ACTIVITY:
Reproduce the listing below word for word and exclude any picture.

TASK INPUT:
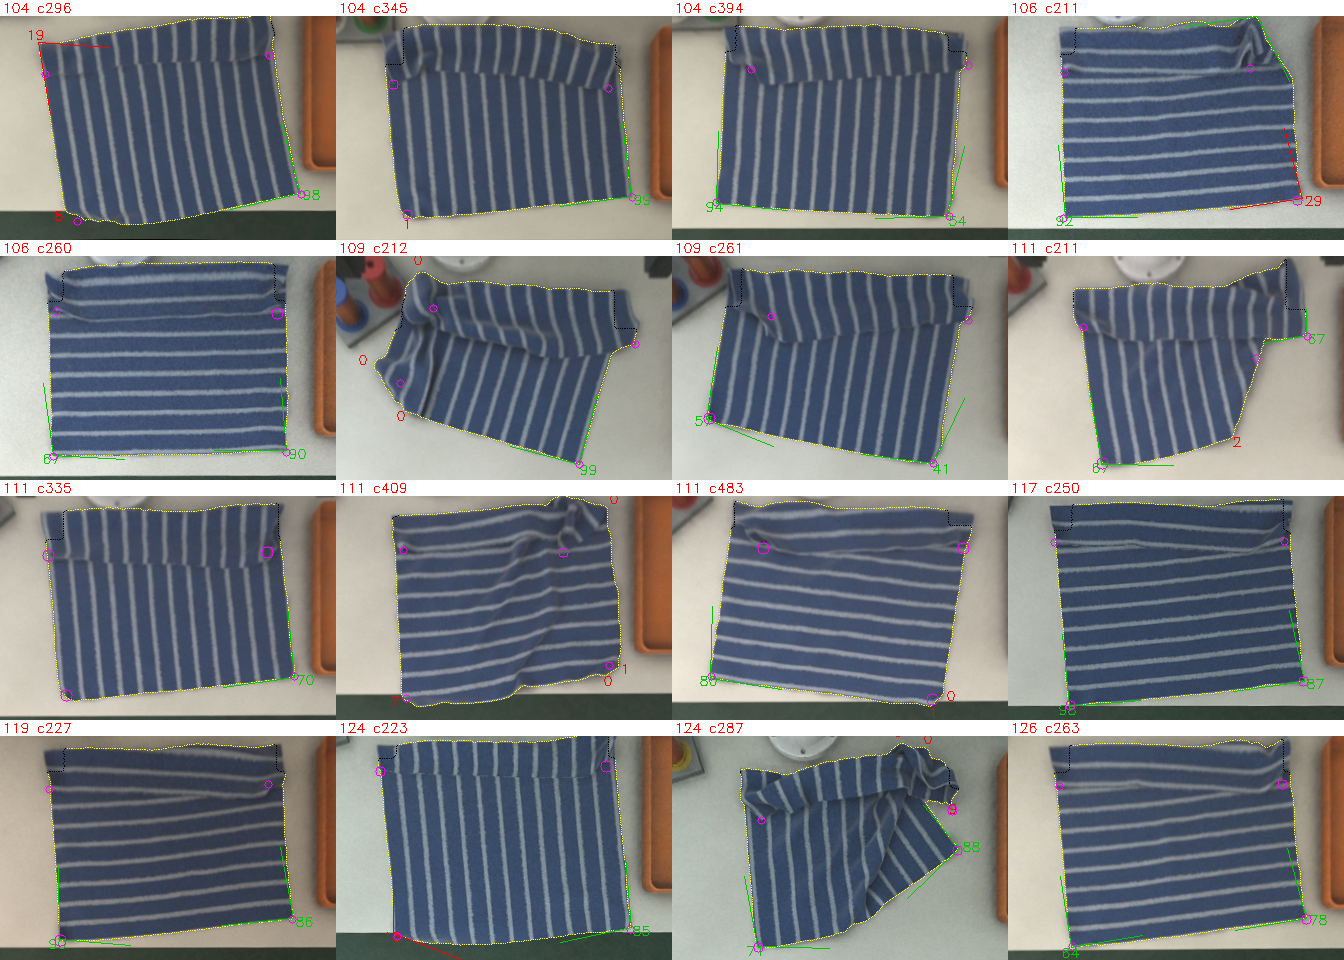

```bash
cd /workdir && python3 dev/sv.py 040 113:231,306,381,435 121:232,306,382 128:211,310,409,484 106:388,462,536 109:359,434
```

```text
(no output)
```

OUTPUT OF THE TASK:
```bash
cd /workdir && python3 dev/sv.py 040 113:231,306,381,435 121:232,306,382 128:211,310,409,484 106:388,462,536 109:359,434
```

```text
(no output)
```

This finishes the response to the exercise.